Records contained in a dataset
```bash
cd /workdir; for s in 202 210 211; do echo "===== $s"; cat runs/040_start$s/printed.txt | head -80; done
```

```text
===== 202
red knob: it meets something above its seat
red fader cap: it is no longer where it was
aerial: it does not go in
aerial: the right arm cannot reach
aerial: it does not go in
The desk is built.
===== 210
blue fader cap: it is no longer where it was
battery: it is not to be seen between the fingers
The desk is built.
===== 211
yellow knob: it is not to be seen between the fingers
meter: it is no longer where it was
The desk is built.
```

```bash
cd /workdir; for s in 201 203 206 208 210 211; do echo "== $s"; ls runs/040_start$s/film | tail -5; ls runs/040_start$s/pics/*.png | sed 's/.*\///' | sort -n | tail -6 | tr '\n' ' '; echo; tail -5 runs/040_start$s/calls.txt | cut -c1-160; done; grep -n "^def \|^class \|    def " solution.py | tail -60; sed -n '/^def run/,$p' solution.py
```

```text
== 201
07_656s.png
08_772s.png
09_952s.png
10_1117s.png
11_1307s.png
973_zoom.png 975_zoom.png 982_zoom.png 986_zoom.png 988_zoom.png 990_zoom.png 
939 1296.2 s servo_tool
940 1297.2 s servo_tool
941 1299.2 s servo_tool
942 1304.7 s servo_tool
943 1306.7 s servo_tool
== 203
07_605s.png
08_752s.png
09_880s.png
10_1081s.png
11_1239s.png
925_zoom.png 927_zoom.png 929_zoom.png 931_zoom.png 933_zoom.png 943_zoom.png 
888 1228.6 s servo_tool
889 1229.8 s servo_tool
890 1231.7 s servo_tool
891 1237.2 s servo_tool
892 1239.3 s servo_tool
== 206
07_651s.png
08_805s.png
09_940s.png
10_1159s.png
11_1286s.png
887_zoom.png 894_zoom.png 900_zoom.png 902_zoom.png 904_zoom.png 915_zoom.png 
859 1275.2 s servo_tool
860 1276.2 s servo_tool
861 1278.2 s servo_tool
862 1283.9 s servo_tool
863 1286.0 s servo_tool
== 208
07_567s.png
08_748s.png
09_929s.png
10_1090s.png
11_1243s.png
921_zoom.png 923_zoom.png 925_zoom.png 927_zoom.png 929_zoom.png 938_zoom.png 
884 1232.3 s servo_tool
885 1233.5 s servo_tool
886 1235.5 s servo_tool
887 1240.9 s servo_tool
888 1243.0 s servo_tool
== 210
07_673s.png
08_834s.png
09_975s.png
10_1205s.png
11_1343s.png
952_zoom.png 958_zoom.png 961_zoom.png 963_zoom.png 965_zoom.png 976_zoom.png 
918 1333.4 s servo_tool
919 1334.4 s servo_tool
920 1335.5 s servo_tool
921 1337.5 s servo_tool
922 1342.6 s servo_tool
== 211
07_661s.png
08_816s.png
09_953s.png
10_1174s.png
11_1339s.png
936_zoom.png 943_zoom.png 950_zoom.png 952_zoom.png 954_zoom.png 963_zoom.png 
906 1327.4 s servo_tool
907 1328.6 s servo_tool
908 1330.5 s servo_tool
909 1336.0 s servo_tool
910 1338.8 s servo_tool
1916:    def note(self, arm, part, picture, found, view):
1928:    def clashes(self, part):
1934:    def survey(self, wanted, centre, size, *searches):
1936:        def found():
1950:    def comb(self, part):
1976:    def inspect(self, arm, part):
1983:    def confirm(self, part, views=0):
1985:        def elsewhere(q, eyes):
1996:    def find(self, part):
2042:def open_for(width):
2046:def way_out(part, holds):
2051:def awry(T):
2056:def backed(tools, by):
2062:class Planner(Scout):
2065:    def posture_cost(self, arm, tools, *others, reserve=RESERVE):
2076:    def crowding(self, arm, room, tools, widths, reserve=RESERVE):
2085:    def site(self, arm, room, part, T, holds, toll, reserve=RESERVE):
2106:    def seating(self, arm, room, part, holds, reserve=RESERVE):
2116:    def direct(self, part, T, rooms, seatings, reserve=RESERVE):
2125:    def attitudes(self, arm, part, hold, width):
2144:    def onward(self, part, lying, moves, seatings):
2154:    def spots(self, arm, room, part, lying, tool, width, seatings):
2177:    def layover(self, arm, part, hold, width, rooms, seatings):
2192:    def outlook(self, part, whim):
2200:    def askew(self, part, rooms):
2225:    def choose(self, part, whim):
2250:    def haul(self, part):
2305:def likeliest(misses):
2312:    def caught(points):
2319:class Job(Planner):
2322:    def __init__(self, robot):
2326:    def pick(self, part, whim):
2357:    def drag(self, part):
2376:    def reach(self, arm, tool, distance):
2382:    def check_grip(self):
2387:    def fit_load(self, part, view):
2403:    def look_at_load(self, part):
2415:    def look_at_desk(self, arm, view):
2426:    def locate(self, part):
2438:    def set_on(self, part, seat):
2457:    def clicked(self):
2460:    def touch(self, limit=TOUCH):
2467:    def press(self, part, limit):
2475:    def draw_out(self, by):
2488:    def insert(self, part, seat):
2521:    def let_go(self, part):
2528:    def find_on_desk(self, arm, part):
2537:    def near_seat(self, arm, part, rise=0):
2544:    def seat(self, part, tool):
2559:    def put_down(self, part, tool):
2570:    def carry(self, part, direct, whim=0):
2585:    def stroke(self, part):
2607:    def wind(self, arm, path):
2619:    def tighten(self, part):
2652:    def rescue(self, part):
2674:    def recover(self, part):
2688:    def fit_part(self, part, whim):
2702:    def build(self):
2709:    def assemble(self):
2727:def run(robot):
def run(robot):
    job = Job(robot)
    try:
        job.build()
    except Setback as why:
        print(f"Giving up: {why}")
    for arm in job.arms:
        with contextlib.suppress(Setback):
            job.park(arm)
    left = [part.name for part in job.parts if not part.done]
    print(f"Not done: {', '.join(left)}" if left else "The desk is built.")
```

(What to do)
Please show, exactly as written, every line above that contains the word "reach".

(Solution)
aerial: the right arm cannot reach
2376:    def reach(self, arm, tool, distance):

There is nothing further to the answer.